The company has increased its market share in the M&HCV segment. In a subdued market, increase in market share was possible as the company has gone to fill the vacuum allowed by the competing players. Typically the aggressive competing players shift their focus on collection giving a pause for disbursal when they are stretched by dip in portfolio quality. Since the company is focused on strict credit acceptance norms always, it could fill the space vacated by the players picking up good clients.

The company's asset quality continues to be best in the industry given its continued focus on strict credit acceptance norms and superior collection skills.

Currently there is overall stress in the CV market. There is surplus capacity in the road transportation fleet. Moreover cash flow is under strain or lengthened for fleet operators. Though agricultural output can help, the pressure of surplus capacity continues to put pressure on recovery in industrial output. The current purchases are made with lot of caution and induced by discounts offered by CV OEMs compared to mad rush in earlier down cycle in 1990's. Despite this the company's portfolio is doing well. Some delay in payment & increase in delinquency but nothing is alarming.

RBI's draft guidelines (based on the Usha Thorat Committee Report on Issues and Concerns in NBFC Sector, released on Dec 2012) propose/decided to make the asset classification and provisioning norms (including asset provisioning norms) of all registered NBFCs irrespective of size, similar to that of Banks in a phased manner. The same will be implemented in phases i.e. a 120 day norm (from current 180 days) shall be applied from April 01, 2014 to March 31, 2015 and a 90 day norm thereafter. Further, it is proposed to raise the provisioning for standard assets from 0.25% to 0.40% of the outstanding amount w.e.f March 31, 2014 for all NBFCs.

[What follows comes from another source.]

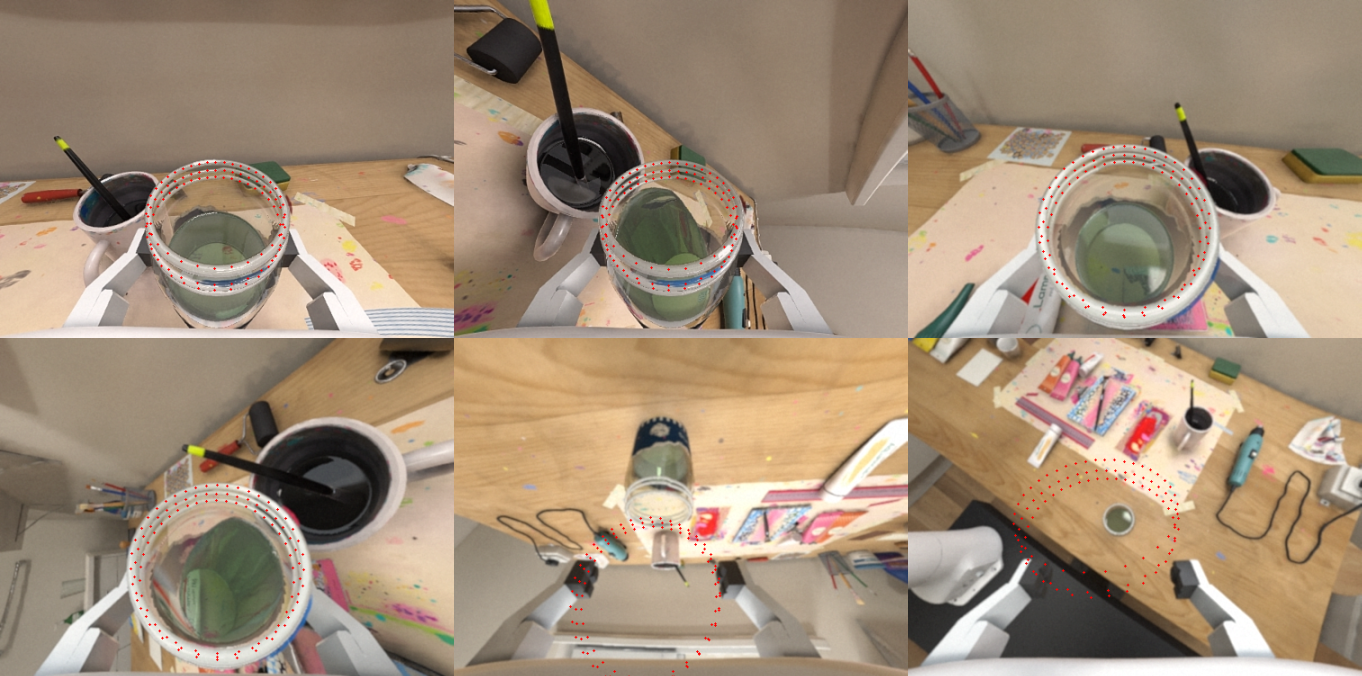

In view of imminent tightening of regulations, the company has made a provision of Rs 15.81 crore on assets whose installments are overdue for 120 days and above in 2012-13. Further, the company foresees emerging stress on commercial vehicle operators, occasioned by the difficult economic environment and has a measure of prudence, made an additional provision of Rs 20.91 crore during the year. Resultant to more stringent provisions made by the company, the Gross NPA and Net NPA as at March 31, 2013 stood at 1.04% and 0.45% respectively. If things ease out and CV segment does well at-least in second half of the year, no further provisioning will be required.

The company has switched to 120 days norm effective March 2013 and with staffs are adequately informed to follow up the collections.

Net accretion to public deposits during the year 2012-13 was Rs 216.15 crore, highest ever in a single financial year in the history of the company. Thus the deposit outstanding at the year end March 31, 2013 was Rs 1476.99 crore.

The average tenure of the loan has increased from 29 months to 41 months.

The company's dividend pay policy is to be 22-25%, considering the dividend distribution tax. The company maintained that in 2012-13 as well.

Investment in Techtran Polylenses has come into the books of the company with the merger of Sundaram Financial Services (SFS) with the company. SFS has invested in Techtran Polylenses, which is listed in BSE. The company has no intention of holding its investment in the company and at appropriate time will divest its stake in Techtran Polylenses.

Higher NIM is largely due to combination of factors i.e. High yielding portfolio such as tractors etc., cost efficient funds and control on costs.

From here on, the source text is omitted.